É, muitas vezes, a tosse persistente que denuncia a Doença Pulmonar Obstrutiva Crónica (DPOC), uma doença crónica (prolongada no tempo), caracterizada por um estreitamento e inflamação das vias respiratórias que causam um défice na função pulmonar.

 

tosse, embora característica desta doença, por vezes é desvalorizada: os doentes, normalmente fumadores, vão-se habituando. Associada à tosse está, muitas vezes, a expetoração matinal, o tão característico “catarro” dos fumadores. Lenta, mas progressivamente, as vias respiratórias inferiores vão ficando obstruídas: a passagem de ar é dificultada e, em consequência, respirar exige um esforço acrescido.

Esta obstrução pode acontecer ao nível das chamadas vias respiratórias, brônquios e bronquíolos, e nos reservatórios de ar, os alvéolos.

Nesta doença, o revestimento dos brônquios e bronquíolos fica inflamado, provocando, entre outros aspetos, uma produção excessiva de muco.

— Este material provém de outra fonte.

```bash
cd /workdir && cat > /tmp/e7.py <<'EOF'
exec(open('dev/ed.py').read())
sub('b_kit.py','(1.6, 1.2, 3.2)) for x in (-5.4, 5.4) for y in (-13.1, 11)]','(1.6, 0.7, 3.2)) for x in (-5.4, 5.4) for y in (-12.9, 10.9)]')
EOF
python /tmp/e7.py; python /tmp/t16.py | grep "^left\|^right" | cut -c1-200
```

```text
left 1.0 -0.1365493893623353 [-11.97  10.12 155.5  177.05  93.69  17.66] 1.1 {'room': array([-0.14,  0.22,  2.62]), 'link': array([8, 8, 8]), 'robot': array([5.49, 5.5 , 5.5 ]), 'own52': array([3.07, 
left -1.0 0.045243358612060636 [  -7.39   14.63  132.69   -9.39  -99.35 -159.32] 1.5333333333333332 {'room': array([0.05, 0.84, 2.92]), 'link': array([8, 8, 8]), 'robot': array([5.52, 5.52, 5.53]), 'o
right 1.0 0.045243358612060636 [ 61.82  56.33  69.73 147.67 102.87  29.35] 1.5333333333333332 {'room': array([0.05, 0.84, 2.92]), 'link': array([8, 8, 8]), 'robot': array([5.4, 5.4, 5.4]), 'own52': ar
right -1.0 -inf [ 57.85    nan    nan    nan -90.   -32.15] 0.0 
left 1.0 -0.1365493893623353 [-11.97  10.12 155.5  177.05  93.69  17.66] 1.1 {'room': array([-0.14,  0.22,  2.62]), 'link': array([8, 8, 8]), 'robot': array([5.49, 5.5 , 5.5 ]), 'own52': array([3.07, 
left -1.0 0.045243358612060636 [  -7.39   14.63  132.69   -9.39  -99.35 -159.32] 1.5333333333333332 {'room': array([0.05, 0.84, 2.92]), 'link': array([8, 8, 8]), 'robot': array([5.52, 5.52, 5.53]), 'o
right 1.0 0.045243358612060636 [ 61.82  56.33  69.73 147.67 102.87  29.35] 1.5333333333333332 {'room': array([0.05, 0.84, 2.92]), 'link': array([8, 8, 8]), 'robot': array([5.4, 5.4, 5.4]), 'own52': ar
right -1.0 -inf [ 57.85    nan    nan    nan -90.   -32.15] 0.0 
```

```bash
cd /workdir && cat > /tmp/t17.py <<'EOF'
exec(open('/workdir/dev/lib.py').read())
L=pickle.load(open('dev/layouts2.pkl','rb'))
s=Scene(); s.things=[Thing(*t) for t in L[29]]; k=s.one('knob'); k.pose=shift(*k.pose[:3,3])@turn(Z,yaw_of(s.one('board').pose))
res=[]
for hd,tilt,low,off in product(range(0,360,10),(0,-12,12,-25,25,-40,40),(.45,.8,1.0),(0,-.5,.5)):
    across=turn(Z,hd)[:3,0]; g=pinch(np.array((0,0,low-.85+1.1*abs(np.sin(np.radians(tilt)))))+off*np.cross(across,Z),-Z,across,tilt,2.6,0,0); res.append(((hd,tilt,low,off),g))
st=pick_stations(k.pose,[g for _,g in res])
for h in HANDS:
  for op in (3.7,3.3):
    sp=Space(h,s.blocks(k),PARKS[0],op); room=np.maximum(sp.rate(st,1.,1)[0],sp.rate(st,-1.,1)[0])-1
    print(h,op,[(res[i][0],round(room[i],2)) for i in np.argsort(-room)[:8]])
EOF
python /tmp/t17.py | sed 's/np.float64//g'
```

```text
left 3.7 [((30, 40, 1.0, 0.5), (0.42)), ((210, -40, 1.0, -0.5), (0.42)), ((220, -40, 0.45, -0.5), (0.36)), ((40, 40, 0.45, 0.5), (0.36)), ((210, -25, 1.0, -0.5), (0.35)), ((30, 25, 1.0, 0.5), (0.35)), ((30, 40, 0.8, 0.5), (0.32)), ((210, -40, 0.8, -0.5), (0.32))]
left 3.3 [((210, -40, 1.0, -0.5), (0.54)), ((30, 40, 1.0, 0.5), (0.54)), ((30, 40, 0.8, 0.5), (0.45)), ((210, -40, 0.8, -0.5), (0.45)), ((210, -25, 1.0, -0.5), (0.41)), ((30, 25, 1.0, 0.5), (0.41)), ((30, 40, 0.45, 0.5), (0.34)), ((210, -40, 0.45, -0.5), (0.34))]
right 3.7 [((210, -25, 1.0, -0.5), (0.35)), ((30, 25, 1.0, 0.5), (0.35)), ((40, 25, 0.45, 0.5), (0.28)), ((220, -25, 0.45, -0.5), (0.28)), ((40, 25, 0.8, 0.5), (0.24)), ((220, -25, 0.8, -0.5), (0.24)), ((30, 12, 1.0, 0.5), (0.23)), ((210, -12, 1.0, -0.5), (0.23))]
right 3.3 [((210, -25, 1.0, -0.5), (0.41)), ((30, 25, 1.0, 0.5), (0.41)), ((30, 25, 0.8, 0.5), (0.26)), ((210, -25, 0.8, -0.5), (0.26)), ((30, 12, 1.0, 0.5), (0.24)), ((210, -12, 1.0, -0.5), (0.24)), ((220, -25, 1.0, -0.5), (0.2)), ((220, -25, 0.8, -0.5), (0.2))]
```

Este muco vai bloqueando as vias respiratórias e, consequentemente, dificultando a passagem do ar. Também as paredes dos alvéolos podem ficar irritadas e inflamadas: dificultando as trocas ao nível do sangue.

Além da tosse e da expetoração, esta doença apresenta ainda, como manifestações:

  • Falta de ar;
  • Dor no peito, tipo “aperto”;
  • Pieira (espécie de assobio que se ouve na expiração)

As queixas respiratórias vão passando despercebidas até que se tornam cada vez mais comuns e mais intensas. A constipação e a gripe são habituais e o cansaço surge ao menor esforço. É assim que evolui a DPOC, começando com uma simples tosse, que, se não fosse ignorada, podia permitir uma deteção precoce da doença e uma melhor recuperação da função pulmonar. É uma doença que não tem cura. No entanto é importante conhecê-la para que seja possível controlá-la.